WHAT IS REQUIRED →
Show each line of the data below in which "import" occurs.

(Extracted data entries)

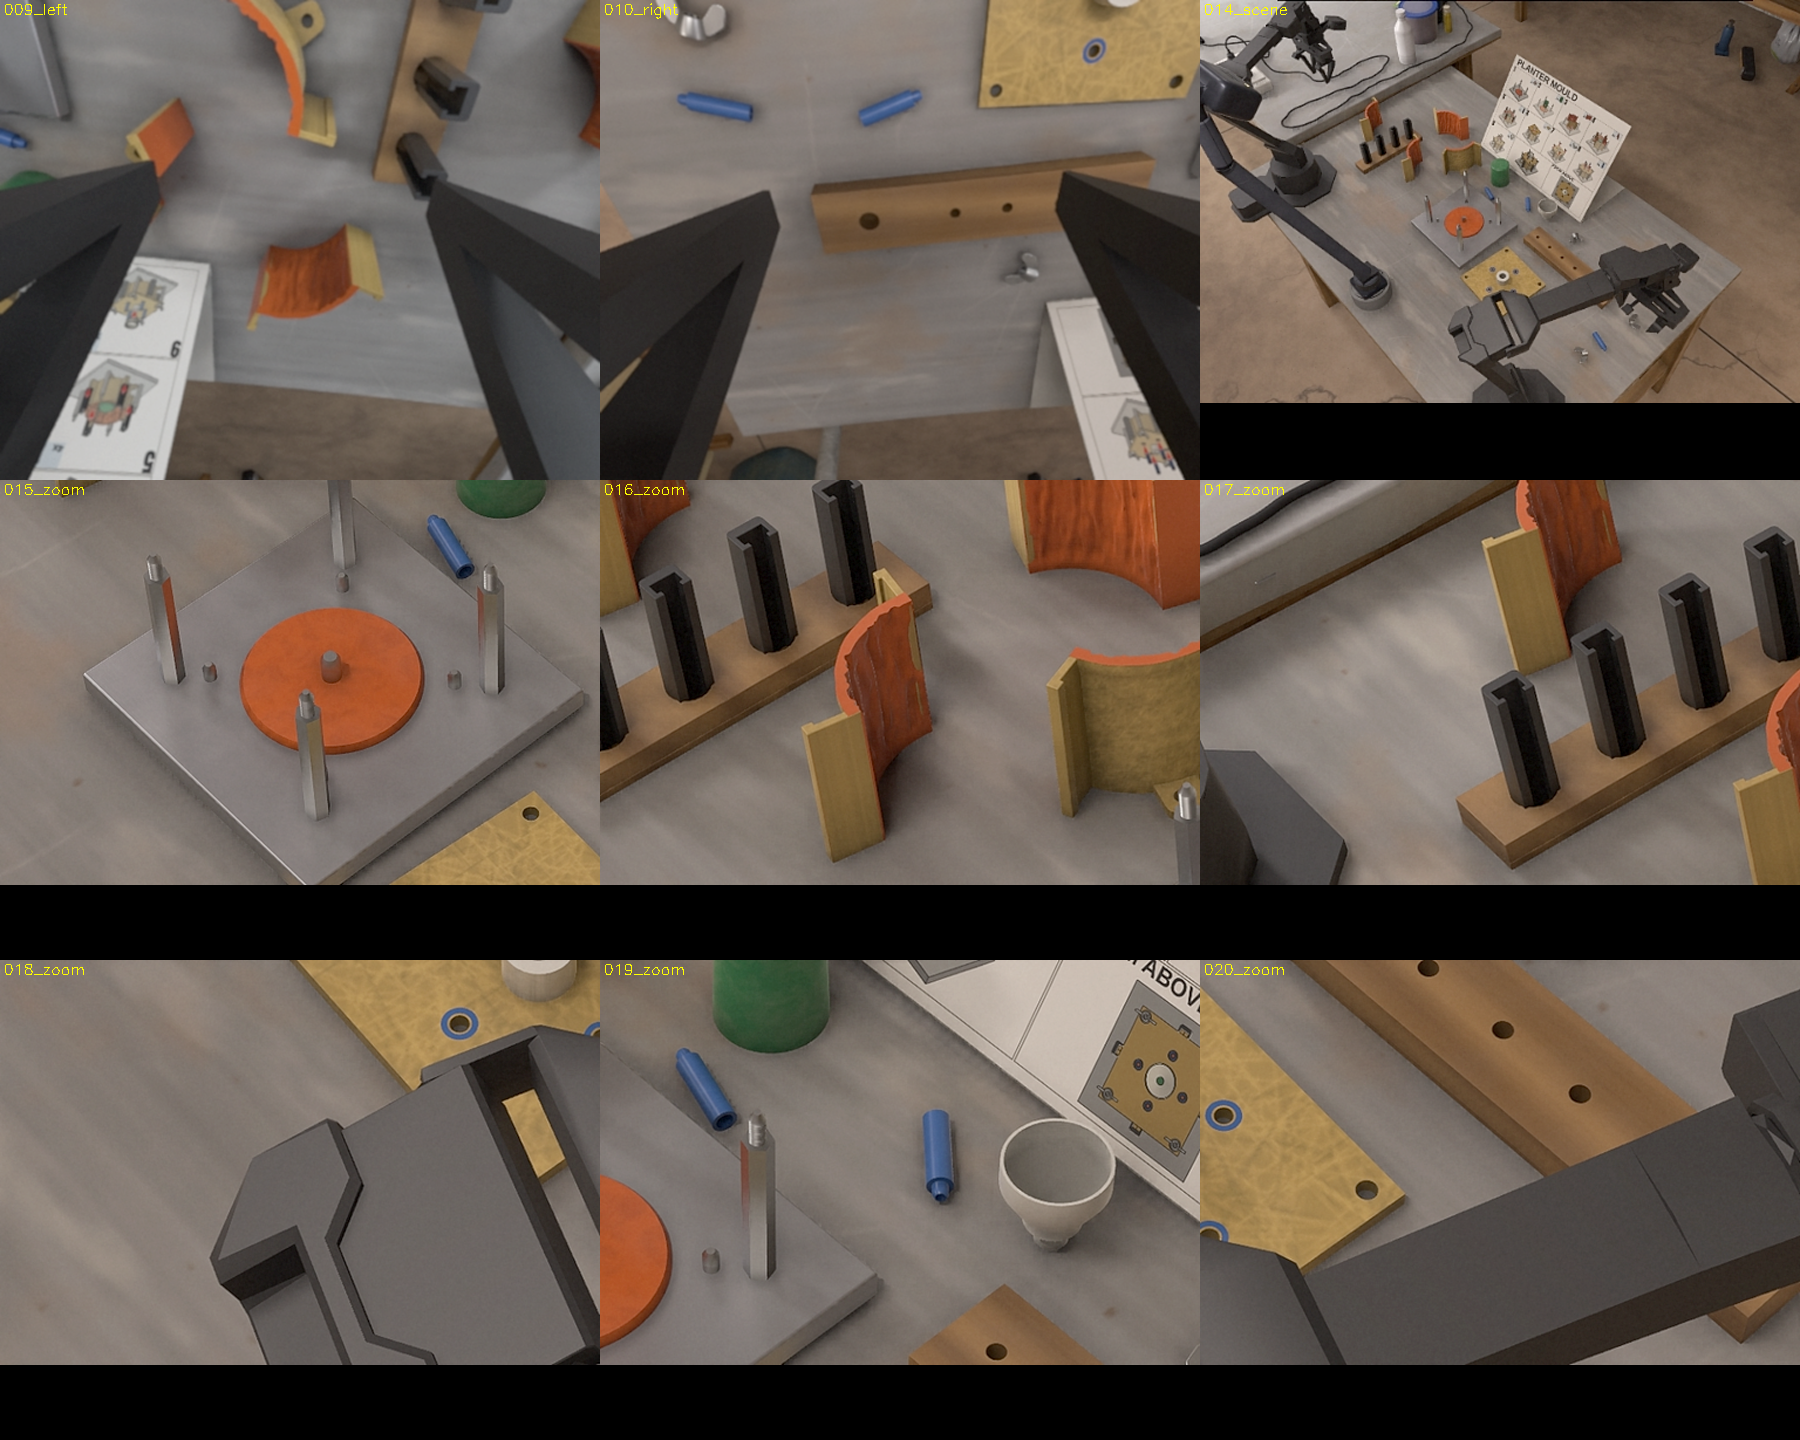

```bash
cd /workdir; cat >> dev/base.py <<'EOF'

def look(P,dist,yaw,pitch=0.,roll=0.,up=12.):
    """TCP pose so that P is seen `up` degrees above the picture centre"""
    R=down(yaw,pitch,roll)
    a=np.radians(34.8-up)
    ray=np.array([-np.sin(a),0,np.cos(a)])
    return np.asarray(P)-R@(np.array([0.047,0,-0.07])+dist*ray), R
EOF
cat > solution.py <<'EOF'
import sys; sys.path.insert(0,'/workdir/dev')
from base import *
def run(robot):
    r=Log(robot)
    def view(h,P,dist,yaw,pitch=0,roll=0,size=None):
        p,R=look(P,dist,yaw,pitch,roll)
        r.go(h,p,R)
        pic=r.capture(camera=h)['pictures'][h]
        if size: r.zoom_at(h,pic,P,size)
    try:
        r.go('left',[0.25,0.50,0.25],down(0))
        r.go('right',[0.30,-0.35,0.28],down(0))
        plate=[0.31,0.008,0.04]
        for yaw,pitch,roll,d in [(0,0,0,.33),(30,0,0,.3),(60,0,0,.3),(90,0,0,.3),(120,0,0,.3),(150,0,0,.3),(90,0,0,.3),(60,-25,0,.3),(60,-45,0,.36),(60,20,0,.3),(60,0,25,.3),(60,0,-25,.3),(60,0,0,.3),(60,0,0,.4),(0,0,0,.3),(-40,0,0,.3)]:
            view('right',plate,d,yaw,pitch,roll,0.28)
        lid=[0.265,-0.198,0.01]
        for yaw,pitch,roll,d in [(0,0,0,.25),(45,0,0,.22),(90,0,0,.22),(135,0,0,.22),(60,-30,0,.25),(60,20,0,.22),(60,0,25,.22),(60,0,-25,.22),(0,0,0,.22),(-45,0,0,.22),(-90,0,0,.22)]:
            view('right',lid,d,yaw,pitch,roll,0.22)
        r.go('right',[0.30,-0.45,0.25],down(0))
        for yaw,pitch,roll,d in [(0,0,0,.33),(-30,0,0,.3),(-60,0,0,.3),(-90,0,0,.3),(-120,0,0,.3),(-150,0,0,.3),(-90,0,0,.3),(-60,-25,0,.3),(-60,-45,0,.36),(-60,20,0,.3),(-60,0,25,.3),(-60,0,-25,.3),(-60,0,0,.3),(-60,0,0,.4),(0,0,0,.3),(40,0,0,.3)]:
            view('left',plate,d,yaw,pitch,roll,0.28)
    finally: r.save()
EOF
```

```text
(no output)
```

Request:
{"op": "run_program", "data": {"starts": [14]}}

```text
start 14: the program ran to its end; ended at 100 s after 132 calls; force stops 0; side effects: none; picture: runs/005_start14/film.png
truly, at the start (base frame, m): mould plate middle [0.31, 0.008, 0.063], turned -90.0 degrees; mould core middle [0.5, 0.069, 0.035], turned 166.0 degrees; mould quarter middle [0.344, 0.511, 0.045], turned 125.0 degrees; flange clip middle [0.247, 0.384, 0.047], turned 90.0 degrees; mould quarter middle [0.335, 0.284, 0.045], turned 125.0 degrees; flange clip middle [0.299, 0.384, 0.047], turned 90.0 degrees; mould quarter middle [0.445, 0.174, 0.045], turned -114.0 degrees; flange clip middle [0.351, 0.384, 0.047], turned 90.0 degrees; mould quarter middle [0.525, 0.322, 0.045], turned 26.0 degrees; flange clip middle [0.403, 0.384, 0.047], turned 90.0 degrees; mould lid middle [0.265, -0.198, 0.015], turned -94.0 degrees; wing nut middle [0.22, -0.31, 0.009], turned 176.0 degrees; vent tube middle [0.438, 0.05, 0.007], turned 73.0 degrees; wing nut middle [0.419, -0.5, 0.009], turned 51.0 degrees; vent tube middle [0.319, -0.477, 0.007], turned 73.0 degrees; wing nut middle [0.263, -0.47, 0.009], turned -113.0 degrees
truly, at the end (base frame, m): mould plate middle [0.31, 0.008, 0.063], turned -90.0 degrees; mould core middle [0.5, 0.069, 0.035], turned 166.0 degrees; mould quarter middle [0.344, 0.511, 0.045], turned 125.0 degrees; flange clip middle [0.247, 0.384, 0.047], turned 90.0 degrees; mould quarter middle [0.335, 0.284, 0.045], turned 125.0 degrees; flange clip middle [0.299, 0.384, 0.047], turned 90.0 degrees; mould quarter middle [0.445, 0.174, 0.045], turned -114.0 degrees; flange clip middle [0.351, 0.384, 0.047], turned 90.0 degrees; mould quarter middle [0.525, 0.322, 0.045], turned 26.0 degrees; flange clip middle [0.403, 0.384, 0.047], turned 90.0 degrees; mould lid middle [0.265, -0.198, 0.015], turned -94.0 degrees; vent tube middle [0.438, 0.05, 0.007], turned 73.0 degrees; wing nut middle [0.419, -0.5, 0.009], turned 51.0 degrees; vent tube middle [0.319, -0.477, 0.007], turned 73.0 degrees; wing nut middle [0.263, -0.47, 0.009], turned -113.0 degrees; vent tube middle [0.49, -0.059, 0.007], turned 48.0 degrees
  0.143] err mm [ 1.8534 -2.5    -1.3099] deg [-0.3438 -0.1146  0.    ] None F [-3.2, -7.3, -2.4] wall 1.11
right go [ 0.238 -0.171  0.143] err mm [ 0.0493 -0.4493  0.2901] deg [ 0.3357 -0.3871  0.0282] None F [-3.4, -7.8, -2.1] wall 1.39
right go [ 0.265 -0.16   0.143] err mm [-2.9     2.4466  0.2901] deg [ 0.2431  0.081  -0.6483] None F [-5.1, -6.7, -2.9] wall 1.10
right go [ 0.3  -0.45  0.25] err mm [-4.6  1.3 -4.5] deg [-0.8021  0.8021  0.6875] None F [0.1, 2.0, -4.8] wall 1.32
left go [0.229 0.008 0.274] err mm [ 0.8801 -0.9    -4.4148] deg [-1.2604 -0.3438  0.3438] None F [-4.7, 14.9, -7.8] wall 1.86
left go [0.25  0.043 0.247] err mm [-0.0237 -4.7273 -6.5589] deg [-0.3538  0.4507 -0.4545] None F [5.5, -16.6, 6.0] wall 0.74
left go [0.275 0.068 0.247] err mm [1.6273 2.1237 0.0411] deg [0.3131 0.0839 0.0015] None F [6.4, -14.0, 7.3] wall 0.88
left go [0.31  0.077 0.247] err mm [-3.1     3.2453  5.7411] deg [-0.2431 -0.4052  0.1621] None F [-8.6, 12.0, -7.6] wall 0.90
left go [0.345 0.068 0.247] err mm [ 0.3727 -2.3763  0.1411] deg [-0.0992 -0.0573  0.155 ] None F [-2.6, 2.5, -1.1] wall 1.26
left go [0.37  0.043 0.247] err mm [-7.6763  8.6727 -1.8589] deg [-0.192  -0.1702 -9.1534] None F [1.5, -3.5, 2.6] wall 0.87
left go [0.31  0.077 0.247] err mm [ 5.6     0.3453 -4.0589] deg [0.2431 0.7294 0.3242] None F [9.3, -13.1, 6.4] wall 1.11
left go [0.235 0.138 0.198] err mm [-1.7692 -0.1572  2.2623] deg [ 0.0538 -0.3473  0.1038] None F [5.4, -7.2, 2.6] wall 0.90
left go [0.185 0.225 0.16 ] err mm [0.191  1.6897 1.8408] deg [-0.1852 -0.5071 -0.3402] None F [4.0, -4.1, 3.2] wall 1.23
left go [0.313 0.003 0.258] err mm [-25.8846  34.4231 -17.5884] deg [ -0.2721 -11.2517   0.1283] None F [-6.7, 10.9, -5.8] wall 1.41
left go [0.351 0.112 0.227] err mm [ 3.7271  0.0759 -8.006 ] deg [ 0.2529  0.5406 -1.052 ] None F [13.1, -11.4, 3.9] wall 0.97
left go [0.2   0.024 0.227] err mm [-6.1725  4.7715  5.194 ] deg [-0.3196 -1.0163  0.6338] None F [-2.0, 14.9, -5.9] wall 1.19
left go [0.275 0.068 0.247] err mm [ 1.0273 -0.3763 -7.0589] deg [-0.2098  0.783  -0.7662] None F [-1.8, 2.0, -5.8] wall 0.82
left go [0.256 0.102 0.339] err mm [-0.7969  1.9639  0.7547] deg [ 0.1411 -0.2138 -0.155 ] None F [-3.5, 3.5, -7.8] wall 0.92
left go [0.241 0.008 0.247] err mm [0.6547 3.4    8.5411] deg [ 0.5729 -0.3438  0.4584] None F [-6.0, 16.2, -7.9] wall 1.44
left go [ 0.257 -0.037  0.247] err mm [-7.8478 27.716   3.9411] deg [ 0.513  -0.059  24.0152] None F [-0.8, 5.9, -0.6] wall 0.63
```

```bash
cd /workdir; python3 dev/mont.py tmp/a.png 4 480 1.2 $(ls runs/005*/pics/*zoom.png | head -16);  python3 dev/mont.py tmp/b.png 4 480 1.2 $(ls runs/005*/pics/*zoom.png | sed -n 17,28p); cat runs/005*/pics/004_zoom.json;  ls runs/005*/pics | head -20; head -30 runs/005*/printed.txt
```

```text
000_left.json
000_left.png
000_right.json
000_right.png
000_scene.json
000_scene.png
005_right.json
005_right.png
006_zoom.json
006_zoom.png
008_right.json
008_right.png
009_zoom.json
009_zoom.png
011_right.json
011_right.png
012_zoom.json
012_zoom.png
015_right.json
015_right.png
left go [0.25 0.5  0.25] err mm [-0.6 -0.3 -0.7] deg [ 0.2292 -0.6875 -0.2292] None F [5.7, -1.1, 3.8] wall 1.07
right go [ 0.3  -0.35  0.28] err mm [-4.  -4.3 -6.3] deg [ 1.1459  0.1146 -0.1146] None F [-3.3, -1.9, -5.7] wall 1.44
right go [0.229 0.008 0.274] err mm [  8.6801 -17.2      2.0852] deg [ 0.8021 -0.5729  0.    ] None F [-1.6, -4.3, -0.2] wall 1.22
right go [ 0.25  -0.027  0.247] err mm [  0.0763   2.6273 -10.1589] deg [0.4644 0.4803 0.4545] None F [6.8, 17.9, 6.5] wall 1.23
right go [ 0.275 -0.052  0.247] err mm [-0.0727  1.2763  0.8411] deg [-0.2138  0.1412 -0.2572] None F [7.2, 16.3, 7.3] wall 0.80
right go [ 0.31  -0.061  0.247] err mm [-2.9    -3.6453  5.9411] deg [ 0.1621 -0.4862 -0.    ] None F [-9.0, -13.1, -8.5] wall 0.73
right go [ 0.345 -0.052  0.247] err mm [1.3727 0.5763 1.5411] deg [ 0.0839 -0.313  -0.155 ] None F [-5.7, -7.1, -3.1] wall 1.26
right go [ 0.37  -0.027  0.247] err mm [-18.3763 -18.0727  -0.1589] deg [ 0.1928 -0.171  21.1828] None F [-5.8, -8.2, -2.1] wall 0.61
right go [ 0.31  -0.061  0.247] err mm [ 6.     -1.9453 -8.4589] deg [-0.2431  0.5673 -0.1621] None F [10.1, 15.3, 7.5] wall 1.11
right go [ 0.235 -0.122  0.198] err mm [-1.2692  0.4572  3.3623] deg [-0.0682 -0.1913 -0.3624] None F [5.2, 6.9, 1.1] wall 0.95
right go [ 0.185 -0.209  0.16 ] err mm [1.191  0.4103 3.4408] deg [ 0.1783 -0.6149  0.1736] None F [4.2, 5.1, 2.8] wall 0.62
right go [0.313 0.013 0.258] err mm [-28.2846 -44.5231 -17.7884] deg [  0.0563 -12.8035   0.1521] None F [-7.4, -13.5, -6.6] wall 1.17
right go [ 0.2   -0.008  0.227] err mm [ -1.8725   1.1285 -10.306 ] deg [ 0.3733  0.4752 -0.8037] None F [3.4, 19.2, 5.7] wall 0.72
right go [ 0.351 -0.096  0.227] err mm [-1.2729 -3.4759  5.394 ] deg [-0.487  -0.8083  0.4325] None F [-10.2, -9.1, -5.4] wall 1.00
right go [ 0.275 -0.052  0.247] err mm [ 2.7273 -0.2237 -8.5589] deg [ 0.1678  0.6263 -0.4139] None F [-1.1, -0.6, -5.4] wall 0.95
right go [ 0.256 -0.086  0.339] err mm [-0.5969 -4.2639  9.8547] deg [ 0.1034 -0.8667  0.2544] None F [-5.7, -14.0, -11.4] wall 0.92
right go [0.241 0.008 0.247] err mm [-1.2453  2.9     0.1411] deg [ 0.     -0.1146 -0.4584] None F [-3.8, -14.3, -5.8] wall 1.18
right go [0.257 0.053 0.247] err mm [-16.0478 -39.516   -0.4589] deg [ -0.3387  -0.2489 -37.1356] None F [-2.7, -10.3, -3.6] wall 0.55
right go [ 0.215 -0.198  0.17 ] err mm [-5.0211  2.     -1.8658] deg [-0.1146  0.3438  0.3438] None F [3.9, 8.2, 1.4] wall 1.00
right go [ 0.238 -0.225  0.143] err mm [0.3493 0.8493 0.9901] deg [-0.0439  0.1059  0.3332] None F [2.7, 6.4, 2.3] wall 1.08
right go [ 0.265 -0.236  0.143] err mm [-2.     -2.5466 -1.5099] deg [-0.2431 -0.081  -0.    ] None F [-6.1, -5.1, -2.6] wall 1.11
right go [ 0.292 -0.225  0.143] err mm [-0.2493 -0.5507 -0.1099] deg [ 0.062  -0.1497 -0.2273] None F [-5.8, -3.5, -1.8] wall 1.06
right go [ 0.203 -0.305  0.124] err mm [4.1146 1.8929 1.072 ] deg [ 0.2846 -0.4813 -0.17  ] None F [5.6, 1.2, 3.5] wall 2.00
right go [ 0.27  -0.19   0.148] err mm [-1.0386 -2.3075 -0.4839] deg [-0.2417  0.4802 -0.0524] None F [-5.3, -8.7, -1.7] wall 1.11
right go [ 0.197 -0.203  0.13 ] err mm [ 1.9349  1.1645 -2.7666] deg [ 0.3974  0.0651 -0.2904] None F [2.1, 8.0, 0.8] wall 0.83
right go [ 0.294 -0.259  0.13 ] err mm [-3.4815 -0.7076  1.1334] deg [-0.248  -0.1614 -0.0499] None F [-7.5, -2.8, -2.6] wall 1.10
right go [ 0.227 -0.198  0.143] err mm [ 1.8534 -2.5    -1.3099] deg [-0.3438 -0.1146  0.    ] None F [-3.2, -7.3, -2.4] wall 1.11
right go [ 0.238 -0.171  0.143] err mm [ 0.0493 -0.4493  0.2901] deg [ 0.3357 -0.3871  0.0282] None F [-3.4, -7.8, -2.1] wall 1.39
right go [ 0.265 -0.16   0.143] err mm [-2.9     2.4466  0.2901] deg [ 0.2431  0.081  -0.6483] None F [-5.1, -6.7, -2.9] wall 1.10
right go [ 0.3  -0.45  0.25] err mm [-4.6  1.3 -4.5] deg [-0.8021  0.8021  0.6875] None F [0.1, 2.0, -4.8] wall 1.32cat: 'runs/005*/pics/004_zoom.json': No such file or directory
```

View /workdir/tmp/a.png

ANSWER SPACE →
import sys; sys.path.insert(0,'/workdir/dev')
from base import *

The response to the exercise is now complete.